The next day we got a call that they had to put him on a one on one order where someone had to "babysit" him all day and that he's hardly slept, if at all, for the last four days. Well, it's no wonder he's becoming unmanagable. He needs sleep! Turns out that the OCD tendencies were really ramped up and he started pestering many of the veterans for beer, cigarettes, or money to buy both. He started wandering into areas that he didn't belong, and even lit up inside an area clearly marked "no smoking". We could tell that he seemed tired and when he is, his judgement is worse and he gets more forgetful. We were starting to feel like none of the staff seemed to want to understand this disease and that it's not your general dementia. Why couldn't they simply suggest to him to go sleep?
We continued to check in on him every day, with each of us taking a turn calling his cell to see how he sounded and to remind him of what he should and shouldn't be doing. We also checked in with the nurses to see if they had anything more to report and to relay our suggestions on what works for us when managing his mind. A few days later he was moved to lockdown. It absolutely broke our hearts.
If we thought he was the youngest veteran before, he certainly was going to be now. It killed us to think about how he had a week of absolute freedom to do what he wanted and was now being reduced to a couple hallways, his room that he's sharing with the oldest resident there, and has to have a staff member at his side for every activity he would like to do, including smoking. I think they even have to light the damn cigarette for him, too. The walks he enjoyed, the pool table, the coffee club - all gone.
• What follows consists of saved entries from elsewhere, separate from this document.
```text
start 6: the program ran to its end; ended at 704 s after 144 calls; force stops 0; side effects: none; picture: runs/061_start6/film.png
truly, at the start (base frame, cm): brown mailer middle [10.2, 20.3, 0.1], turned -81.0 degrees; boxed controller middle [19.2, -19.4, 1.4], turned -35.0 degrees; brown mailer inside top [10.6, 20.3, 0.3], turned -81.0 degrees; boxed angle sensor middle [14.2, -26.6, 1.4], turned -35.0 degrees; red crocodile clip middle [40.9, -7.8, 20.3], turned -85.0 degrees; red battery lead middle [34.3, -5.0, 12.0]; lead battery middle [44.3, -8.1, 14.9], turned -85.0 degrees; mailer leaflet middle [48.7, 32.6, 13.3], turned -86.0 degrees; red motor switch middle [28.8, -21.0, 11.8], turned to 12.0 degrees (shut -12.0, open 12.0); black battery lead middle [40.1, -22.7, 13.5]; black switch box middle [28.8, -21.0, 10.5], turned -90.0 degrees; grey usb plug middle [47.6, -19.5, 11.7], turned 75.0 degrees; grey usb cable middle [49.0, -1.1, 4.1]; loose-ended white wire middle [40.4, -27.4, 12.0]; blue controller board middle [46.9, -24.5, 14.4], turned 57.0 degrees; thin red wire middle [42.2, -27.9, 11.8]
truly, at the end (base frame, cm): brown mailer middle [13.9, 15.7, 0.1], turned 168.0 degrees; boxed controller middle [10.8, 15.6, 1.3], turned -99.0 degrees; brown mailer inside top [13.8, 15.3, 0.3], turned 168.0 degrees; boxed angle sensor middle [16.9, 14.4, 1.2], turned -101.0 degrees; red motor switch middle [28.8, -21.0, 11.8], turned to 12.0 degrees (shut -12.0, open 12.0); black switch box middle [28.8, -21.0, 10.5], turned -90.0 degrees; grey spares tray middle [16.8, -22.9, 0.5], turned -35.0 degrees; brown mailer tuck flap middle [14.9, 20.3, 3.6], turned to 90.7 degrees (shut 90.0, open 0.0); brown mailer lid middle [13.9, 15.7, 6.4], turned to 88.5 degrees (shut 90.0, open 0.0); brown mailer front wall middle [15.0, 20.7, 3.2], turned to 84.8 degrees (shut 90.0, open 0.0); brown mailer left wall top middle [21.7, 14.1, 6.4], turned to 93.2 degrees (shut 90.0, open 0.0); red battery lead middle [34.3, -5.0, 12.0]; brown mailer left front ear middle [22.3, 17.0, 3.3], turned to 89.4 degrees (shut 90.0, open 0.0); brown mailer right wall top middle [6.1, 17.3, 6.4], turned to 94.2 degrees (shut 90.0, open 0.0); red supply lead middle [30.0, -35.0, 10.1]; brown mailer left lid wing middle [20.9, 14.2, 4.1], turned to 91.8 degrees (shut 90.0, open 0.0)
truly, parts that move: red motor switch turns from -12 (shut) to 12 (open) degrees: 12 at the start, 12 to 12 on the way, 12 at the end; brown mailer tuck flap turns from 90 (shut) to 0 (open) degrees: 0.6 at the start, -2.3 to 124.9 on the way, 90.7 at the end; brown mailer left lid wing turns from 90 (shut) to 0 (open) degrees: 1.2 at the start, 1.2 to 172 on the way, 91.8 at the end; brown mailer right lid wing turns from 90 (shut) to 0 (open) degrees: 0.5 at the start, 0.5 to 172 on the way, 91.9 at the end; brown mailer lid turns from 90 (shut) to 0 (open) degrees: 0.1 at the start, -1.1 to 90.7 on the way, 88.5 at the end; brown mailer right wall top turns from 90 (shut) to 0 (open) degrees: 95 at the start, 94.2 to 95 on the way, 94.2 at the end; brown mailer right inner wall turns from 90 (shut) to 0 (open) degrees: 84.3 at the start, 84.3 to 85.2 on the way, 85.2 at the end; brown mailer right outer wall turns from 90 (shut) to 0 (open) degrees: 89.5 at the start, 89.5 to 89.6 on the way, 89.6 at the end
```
After a few lengthy conversations with heads of nursing and a new social worker for his new wing, we began to accept their decision. It was getting to the point that they feared for his safety as the more he pestered residents the more angry they were getting and were beginning to threaten him with physical force. It angered us that it was so unfair that the residents with most freedom, who could actually live on their own, don't have a clue about this disease, but we certainly didn't want the next phone call telling us that dad was severely injured by one of them, either.
So they will take good care of him there and they have the staff best equipped to handle dementia care. That wing has more staff per resident and more doctors than the other section, so we have to realize he's in good hands. They said they will do some cognitive therapy and see if he improves and see if maybe he settles in more and that the zoloft he was given would calm the OCD tendencies down. We've learned that he's finally getting some sleep and we hope that maybe he could move back to the nursing home side, but we won't hold our breath.